Before you network, spend some time considering what outcome you want to achieve. What is your ultimate goal that you feel networking will help you reach (or get closer to reaching)? Once you know the answer to that question, don’t be afraid to articulate it. Too often I find myself being “schmoozed” and I can’t even figure out why, or what the person hopes to gain from connecting with me. Be clear.

When talking to someone, articulate what it is you do (and what makes you special – yes, special) in a straightforward and concise manner. You will get asked what it is that you do, and if you ramble on with a long-winded explanation, you’re failing. Develop a brief statement that conveys your message quickly … and completely.

WRONG:
“I do all kinds of things. Um, like I help some people with their retirement, and I do some stuff with 403bs. I used to teach, before I … oh and I do 401k, too. You know, sometimes. Of course. And … you know, pretty much whatever.”

WRONG:
“I’m a financial advisor.”
(Better than the above, but not powerful enough.)

RIGHT:
“I started out as an economics professor, and now I specialize in helping Virginia educators work toward their retirement goals.”

In that one, short statement you’ve let them know all the right things …

  • What you do
    • Retirement planning
  • Who you do it for
    • Educators in Virginia
  • What sets you apart
    • You used to be an educator yourself … and in a financial field!

Another key to networking? Remember – it’s a two way street. LISTEN. It may sound intuitive, but too often people are so consumed with delivering their own message that they completely forget to pay attention to what anyone else has to say. Really listen to what others tell you. Ask open-ended questions and avoid those that can simply be replied to with a “yes” or a “no”. Don’t talk about the weather. Be confident in asking questions that lead into meaningful conversation.

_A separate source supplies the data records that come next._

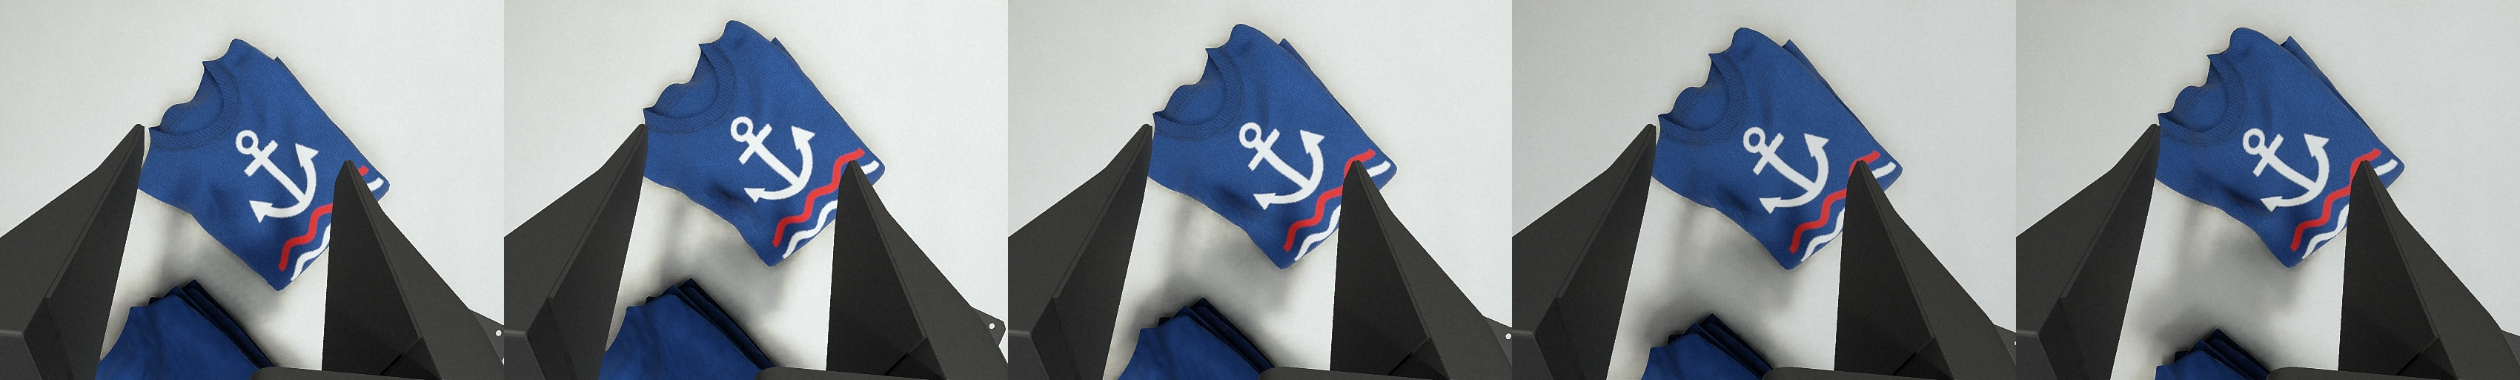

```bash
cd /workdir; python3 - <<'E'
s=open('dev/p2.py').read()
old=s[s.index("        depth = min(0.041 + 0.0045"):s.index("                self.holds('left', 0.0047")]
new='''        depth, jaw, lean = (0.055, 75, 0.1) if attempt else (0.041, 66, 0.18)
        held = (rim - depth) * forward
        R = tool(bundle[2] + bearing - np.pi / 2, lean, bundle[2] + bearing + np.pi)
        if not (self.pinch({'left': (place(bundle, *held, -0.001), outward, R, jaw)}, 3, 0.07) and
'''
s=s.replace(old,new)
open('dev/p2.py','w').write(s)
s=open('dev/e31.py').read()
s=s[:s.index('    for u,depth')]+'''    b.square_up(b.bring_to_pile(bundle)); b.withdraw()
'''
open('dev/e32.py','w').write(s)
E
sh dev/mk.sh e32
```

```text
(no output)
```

Above all – never be afraid to ask the questions you want to ask. For example – “How do you feel about your current financial advisor?” That single question (which can’t be answered with “yes” or “no”) could lead you right into a meaty conversation. If the answer starts out with, “Well,” or “Um,” or “Actually,” – they’re probably open to looking elsewhere. If the response you get is “I love him/her.” – congratulate that person! … and still take their card. You can offer to send them your weekly or monthly newsletter or keep in touch. Couldn’t hurt. Remember this – you’re a powerful resource, and networking results take time.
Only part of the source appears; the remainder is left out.